Старушка на курьих ножках - страница 14

стр.

– Луиза Вацлавна?

– Луиза Луиза, кто ж еще…

– Бруно Дюпре…, – он поклонился.

– Да садись ты, свет загораживаешь. – Бруно сел. Бабка нашла на столике среди прочих бумаг, которые она до того перебирала, его записку к ней. Пробежалась по ней глазами. Рядом с бумагами лежал вполне современный мобильный телефон – Бруно удивился.

– Ну? Пошто пожаловал? Говори, – проскрипела она. Поерзала в кресле, разгладила юбку на коленях, приготовилась слушать.

Бруно открыл было рот, но в комнату ворвались давешние девицы.

Бабка недовольно уставилась на них.

– Явились? Козы. Что встали? Чаю несите. Да переоденьтесь сперва! Рассупонились! Чай не в борделе…

«Дурдом», подумал Бруно.


Подруги суетились в кухне.

– Что думаешь, Варь? Зачем пожаловал?

– Не знаю. Не нравится он мне, Кать. – Варвара покачала головой, вздохнула. – Прилизанный весь, кутюром за версту несет.

– Ты ханжа! – Рассмеялась Катерина. – Может, хочет наши графские развалины купить?

– Кать! Он наши графские развалины может на свои штиблеты обменять.

Катерина прыснула – представила Вацлавну в орлиных перьях и манистах с индейской трубкой во рту.

Варвара приготовила поднос с чашками и сластями и направилась к двери. Катерина заговорщицки остановила ее.

– Слушай, давай не будем торопиться, – шептала она. – Гость с бабушкой пообщается полчасика, да сбежит. Не впервой же. – В словах Катерины был резон! Еще несколько лет назад, когда Варвара не оставляла надежды построить отношения с каким-нибудь хорошим парнем, гости регулярно появлялись в их доме. Но каждый раз после приватного разговора с бабулей, хорошие парни исчезали из жизни Варвары навсегда.

– Да брось! С чего бы ей его изводить? Знала, старая перечница, что приедет. Без приглашения к нам уж не суются.

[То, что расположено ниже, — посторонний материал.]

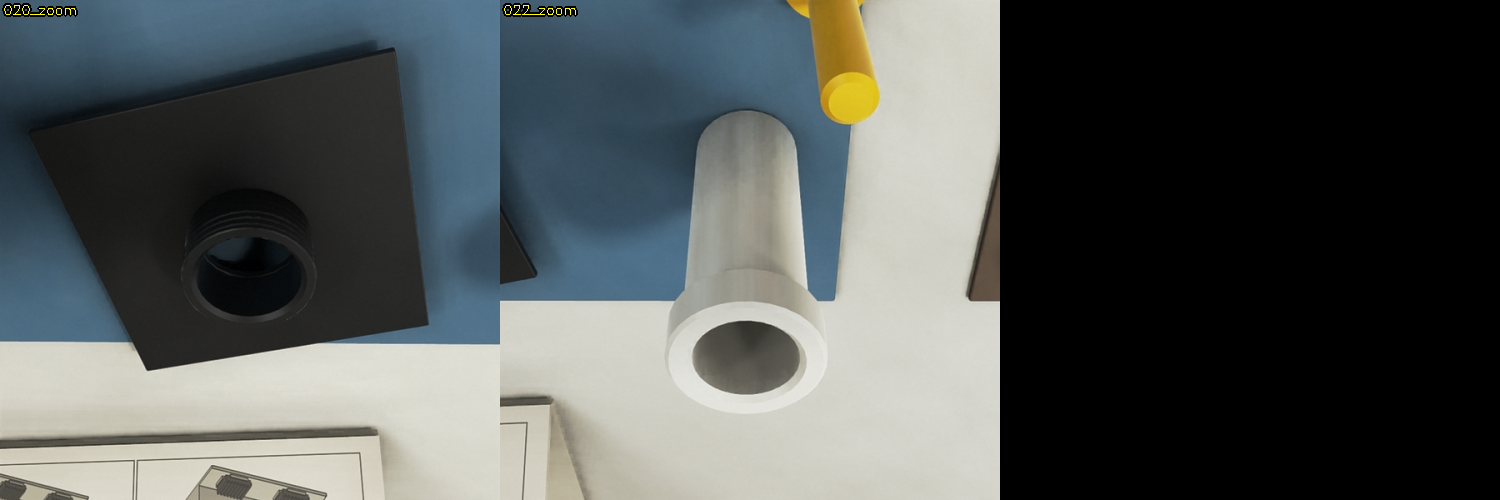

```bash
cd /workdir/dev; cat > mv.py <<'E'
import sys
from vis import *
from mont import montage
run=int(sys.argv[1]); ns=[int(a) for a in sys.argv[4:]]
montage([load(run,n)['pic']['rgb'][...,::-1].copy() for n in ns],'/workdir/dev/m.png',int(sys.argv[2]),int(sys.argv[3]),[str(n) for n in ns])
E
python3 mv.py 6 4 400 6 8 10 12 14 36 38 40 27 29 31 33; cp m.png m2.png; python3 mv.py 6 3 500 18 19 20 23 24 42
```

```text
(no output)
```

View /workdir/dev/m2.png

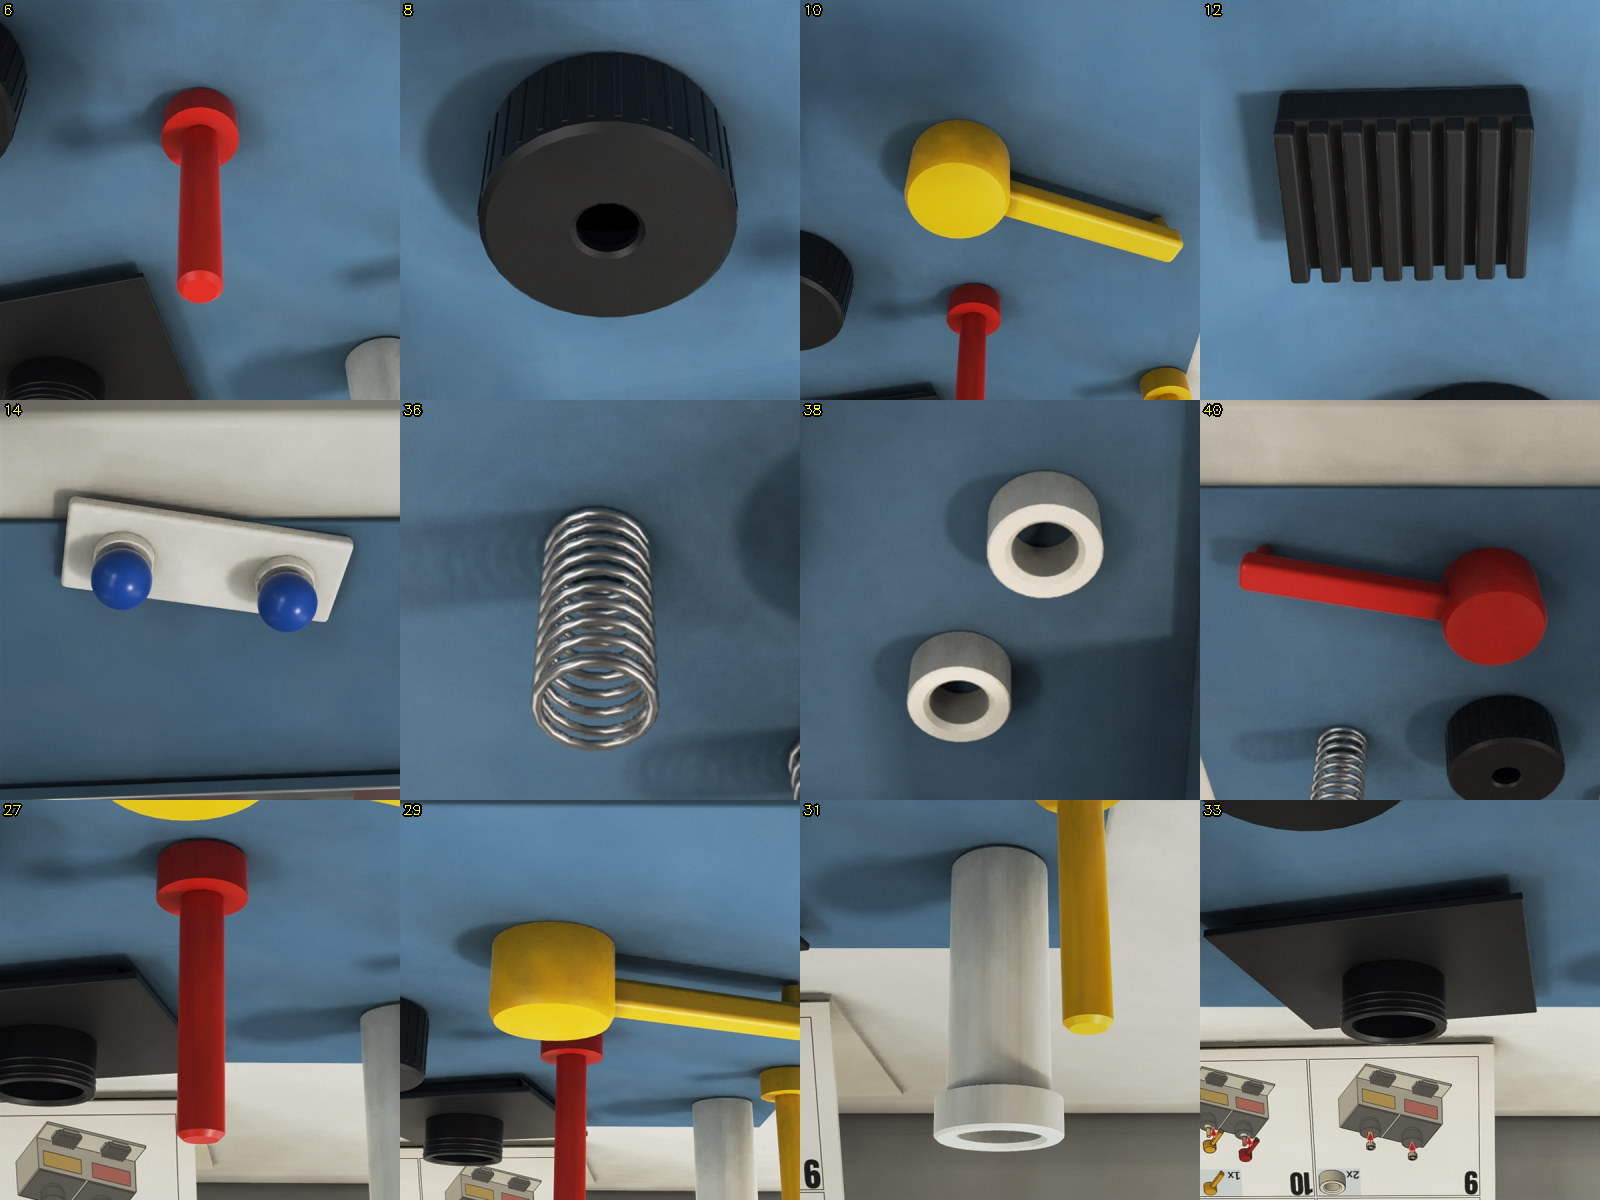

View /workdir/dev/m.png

Катерина уперла руки в бока:

– А ведь точно! И в реквизиты свои с утра еще обрядилась. Спектакль затеяла. Только вот для чего? – нахмурилась она.

– А не по папину ли душу гость явился? – Разволновалась Варвара. – И пришел как-то непонятно. Полями что ли?

Подруги переглянулись.

– И Витька не предупредил. Вот где его носит опять?

– А то ты не знаешь. Валентина сегодня пенсию разносит.

– Витька завязал. Бабушка велела. А бабушку он уважает.

– А она ему пригрозила белладонной отравить при очередном запое. Или в Сибирь сослать. К супружнице Раисе. Так и так погибель. Вот и уважает.

Тут, как по волшебству, со стороны заднего двора услышали они жалобную песнь, повествовавшую о несладкой доле каторжанина. Песнь гуляла по всей октаве, слова безбожно перевирались.

– К Сибири готовится, горемышный! – Девушки бросились спасать Витьку.

Виктор был пьян чрезвычайно. Они обнаружили его на заднем крыльце. Он покорял третью ступеньку, предыдущие две не отпускали его, тянули обратно. Витька был упорен в своей борьбе. Когда перед очами его обнаружились две пары ног, он обратился к ним напрямую:

– Доброго ззздоровичка! – И кивнул.

– Семеныч, с ума сошел! – Это Варвара.

– Бабушка тебя предупреждала?

Витька переключился на другие ноги:

– Имею право! Я друга лишился… – И завопил: -Что делается, девки!!! Промеж бела дня! Такого хорошего человека!… – Виктор всхлипнул. Девки привычно подхватили его под руки и потащили к заброшенному флигелю, где у Витьки была резиденция – мастерская, кладовка и гараж.

– Ты что несешь, Семеныч? Какого такого друга хоронишь? Иванкузьмича вспомнил? Так ему уж и памятник справили. В том месяце. И сам он утоп. С перепоя.

Витька отчаянно замотал головой.

– Совсем ты не ведаешь, Варвара! – взревел он дурным голосом, палец в театральном жесте взвился ввысь и силы временно оставили его. Тащить его было неудобно, жарко. Подруги запыхались.

– Ты, Семеныч, это… С бабушкой завязывай прикладываться. Не на пользу тебе.

– По-человечьи говори! – прикрикнула Катерина. – Стряслось что?

– Я и говорю! Савелич! Савелича вот только вечером вчера встретил. Живой такой был. На ночную шел… – Дальше Витька забормотал нечленораздельно. Дар речи иссяк в нем.

– Семеныч, я тебя сейчас уроню. А еще лучше бабушке сдам! Витька оживился и придал ускорения ватным ногам. До флигеля оставалось всего ничего.